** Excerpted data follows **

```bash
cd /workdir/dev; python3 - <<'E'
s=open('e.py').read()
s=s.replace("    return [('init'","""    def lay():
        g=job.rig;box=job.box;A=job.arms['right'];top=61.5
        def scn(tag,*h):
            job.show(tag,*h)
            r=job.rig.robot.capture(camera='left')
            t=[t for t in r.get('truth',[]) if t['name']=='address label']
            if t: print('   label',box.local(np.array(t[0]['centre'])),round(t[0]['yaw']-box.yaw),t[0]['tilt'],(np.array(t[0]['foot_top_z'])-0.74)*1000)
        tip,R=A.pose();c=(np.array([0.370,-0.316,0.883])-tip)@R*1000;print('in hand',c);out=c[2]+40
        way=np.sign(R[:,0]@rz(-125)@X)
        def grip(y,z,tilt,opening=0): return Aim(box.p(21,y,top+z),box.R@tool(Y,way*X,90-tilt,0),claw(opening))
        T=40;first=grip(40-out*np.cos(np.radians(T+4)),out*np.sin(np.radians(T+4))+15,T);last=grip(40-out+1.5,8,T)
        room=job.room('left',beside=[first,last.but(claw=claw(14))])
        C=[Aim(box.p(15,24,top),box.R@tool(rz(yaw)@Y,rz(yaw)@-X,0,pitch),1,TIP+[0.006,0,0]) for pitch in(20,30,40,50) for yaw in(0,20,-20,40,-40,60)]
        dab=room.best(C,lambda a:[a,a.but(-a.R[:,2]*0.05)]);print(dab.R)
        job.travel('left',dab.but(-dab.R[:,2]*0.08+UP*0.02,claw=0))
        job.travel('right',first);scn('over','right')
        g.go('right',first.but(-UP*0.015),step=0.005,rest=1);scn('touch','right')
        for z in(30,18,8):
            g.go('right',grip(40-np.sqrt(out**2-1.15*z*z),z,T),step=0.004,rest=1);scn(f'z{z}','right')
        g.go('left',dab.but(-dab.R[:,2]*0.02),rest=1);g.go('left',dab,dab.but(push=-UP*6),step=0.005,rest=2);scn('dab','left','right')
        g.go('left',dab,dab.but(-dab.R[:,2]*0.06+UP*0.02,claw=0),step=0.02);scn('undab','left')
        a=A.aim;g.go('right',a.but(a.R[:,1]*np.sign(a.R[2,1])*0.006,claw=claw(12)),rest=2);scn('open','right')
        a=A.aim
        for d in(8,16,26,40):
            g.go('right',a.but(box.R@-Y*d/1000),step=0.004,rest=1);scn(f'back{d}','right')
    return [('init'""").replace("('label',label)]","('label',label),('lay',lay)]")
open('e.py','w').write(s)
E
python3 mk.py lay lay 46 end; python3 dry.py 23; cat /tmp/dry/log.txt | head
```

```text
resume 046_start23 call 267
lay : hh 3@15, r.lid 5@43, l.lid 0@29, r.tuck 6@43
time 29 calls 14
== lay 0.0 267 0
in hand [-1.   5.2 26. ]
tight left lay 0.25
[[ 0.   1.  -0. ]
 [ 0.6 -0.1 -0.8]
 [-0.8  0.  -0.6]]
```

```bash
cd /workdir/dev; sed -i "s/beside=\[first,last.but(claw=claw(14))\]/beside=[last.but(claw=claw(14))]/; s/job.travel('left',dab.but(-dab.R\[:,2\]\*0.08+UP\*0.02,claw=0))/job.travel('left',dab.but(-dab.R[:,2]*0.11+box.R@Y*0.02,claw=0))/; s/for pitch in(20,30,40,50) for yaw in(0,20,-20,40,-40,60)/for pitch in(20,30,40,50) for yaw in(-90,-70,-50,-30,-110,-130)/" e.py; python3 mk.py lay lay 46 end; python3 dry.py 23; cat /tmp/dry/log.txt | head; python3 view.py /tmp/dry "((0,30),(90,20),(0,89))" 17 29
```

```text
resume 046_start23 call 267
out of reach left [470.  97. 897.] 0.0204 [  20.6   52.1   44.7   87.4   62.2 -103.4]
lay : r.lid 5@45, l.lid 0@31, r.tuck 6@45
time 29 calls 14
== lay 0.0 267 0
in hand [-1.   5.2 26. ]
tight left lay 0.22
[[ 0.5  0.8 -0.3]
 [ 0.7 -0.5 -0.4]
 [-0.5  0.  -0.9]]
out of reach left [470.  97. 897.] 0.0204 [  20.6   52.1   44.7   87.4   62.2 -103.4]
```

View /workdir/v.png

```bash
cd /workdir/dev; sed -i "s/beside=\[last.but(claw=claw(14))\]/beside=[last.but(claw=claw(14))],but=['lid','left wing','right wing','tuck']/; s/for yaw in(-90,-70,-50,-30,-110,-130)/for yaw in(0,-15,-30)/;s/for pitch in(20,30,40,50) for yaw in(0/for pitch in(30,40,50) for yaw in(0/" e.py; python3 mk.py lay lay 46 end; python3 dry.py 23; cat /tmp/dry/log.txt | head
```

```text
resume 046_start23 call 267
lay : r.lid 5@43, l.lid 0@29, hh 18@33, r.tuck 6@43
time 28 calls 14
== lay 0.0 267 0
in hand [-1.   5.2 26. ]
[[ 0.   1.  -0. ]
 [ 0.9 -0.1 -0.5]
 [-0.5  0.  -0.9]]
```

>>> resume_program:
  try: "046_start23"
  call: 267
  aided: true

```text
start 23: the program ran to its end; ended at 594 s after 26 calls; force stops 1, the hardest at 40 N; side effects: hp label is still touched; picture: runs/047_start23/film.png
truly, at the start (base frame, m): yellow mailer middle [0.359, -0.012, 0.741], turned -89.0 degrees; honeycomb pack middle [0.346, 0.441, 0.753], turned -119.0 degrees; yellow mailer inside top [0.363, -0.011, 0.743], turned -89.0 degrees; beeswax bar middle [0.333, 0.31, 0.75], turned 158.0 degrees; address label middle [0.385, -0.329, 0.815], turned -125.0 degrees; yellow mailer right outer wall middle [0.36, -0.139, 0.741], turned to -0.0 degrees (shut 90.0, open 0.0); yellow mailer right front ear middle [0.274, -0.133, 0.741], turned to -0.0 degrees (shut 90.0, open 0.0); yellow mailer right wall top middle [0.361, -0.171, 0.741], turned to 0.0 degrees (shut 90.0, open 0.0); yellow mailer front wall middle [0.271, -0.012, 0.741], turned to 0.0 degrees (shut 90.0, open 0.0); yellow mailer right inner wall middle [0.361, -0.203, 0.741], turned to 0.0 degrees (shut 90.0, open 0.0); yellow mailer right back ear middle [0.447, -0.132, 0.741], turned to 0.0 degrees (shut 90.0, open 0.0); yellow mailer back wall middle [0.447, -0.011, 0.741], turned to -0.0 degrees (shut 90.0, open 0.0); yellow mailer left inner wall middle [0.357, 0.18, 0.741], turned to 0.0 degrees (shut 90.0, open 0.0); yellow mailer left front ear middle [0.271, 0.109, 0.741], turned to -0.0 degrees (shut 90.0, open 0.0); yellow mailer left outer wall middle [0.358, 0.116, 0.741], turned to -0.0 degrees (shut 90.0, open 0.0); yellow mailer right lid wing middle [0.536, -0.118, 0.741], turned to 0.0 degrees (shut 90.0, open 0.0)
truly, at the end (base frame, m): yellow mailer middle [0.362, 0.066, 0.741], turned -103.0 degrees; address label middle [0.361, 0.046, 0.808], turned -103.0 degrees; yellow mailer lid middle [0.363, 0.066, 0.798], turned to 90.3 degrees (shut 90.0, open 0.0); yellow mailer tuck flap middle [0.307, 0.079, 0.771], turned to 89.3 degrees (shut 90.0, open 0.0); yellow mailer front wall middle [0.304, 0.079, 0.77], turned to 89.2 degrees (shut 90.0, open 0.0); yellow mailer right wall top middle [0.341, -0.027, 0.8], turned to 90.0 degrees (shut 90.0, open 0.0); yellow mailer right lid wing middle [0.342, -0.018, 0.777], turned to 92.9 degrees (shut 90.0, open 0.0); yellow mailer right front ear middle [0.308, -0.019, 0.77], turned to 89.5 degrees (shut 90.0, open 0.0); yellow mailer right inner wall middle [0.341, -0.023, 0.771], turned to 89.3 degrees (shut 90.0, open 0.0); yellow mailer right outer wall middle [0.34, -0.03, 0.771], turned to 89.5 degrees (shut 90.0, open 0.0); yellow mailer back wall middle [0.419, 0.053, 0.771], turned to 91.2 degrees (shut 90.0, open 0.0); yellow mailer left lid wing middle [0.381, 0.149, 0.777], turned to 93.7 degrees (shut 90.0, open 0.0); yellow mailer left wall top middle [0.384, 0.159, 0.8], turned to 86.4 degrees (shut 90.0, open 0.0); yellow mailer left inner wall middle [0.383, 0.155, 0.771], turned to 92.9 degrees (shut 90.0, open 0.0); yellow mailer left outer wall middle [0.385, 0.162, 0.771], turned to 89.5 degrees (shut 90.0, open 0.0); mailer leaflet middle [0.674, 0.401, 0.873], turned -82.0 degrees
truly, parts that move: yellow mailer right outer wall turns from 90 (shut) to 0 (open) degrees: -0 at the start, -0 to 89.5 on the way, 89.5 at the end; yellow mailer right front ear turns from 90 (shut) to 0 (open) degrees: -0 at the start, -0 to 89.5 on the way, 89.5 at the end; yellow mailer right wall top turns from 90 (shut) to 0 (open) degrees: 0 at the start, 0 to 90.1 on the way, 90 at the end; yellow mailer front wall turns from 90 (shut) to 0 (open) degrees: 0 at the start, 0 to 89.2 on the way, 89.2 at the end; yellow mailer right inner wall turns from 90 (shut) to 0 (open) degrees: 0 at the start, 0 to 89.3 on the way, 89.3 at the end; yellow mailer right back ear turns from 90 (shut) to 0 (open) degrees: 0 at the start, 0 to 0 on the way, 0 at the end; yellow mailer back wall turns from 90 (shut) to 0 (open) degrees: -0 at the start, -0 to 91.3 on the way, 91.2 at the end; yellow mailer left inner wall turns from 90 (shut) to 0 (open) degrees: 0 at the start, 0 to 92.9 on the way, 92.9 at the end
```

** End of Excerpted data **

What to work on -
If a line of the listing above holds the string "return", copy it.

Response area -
s=s.replace("    return [('init'","""    def lay():
        def grip(y,z,tilt,opening=0): return Aim(box.p(21,y,top+z),box.R@tool(Y,way*X,90-tilt,0),claw(opening))
    return [('init'""").replace("('label',label)]","('label',label),('lay',lay)]")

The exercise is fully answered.